A free pen is no consolation for the theft of the novel written with it. You're mistaking a reduction in overhead for a gift of sovereignty. Enjoy the free birdseed; I'd rather own the sky. Your life's work is only worth what someone will pay for it. You can't sell a $100 C compiler when the free one works just as well (or better). If you want to make software that is valuable, you should compete for market share by doing it better than anyone else. Otherwise, your work kinda is worthless. Stallman noted this in the 1980s, acknowledging that the cost of manufacturing software is only limited by the cost of storing it on-disc and transmitting it over the internet. He was right. You’re quoting the Gospel of Stallman while the temple is burning. Stallman talked about the cost of distribution; I’m talking about the cost of creation.
In the age of LLMs, 'market share' is a joke when the infrastructure providers can ingest your logic for free and sell the derivative of your consciousness back to the masses. You think you're competing in a 'market,' but you’re actually just a unpaid research department for big compute.

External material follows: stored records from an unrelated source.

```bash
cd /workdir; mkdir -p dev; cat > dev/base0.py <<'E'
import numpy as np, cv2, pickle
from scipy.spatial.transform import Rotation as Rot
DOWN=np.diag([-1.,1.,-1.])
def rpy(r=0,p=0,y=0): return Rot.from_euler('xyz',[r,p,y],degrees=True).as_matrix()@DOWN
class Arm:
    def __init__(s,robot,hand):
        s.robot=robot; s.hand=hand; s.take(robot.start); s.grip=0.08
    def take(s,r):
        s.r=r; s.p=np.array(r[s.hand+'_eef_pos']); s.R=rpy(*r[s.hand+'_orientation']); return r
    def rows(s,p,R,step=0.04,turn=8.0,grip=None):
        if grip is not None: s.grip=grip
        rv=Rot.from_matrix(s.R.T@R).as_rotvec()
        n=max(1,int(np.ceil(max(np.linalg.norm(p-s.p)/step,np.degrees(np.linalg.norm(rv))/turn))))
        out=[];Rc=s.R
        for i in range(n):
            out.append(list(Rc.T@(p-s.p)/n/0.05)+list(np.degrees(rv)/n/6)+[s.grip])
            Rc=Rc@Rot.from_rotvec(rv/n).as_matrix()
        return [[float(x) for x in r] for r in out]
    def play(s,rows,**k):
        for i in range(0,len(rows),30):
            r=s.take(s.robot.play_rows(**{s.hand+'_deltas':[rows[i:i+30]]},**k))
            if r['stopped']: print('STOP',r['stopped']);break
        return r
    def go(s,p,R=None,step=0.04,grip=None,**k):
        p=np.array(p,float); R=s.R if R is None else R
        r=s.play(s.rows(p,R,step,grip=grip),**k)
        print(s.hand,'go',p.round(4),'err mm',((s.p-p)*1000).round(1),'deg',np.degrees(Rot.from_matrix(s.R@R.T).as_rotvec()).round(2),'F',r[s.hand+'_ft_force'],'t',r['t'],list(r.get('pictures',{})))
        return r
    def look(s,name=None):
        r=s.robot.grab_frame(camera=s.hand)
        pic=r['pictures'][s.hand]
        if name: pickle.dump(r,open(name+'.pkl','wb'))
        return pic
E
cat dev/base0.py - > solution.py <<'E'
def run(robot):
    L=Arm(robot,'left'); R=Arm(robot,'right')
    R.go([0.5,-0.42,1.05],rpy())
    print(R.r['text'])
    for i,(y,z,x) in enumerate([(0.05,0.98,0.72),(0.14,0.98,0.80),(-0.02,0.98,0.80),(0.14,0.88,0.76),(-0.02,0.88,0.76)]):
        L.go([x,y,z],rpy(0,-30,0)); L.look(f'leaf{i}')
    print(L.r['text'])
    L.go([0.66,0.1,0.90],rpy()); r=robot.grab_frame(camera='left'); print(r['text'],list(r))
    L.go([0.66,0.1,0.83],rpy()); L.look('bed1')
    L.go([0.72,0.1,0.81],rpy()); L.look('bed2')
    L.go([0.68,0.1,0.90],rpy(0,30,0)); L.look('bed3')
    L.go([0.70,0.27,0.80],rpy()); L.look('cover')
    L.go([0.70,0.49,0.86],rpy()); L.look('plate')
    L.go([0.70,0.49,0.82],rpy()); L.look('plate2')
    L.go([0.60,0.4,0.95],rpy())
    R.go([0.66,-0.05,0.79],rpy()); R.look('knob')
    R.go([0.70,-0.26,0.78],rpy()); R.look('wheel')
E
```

If my work is 'worthless' unless it's bought, then humanity’s collective intelligence is being marked down to zero. Enjoy your free compiler—it’s the leash you use to walk yourself into obsolescence. The Cathedral & The Bazaar are both alright. You are describing the failure of businesses to compete against the bare minimum. I will enjoy my free compiler, thanks. So only those with money should be allowed to play with tools? If you have no income, are unbanked, or are in an area with low earnings, that compiler is out of reach. And then you're back to piracy. Because the "open source" movement has been co-oped by corporations which promote for precisely this reason. Actually contributing to a common good is done by building Free and Copyleft software, not "open source" which is term that offers no legal protections and the things you're talking about. Typical HN response: pivoting to a pedantic debate about licenses to avoid the actual ethical crisis. Whether I use GPL, MIT, or a custom Copyleft, it doesn't solve the Cognitive Tax problem. Licensing doesn't fix the fact that a 'community' of highly-paid engineers expects me to provide years of non-perturbative logic for free, while they lack the bandwidth to even peer-review it without an LLM. You say 'Free Software' protects the user. Fine. But who protects the outlier creator from being mentally strip-mined by a sea of Takers? You’re suggesting a better cage, not a path to sovereignty. Again: If you can’t verify the math without a chatbot, are you a 'contributor' to the common good, or just a sophisticated parasite?" No one actually forces anyone to create opensource. It is a choice of creation and licensing. A choice of giving. The fact that you are "supposed" to then maintain and work on it it's just in your mind. If you don't want to give to the public, you can avoid it by not creating, publishing, or licensing differently. You got plenty of choice. Just stop being annoying.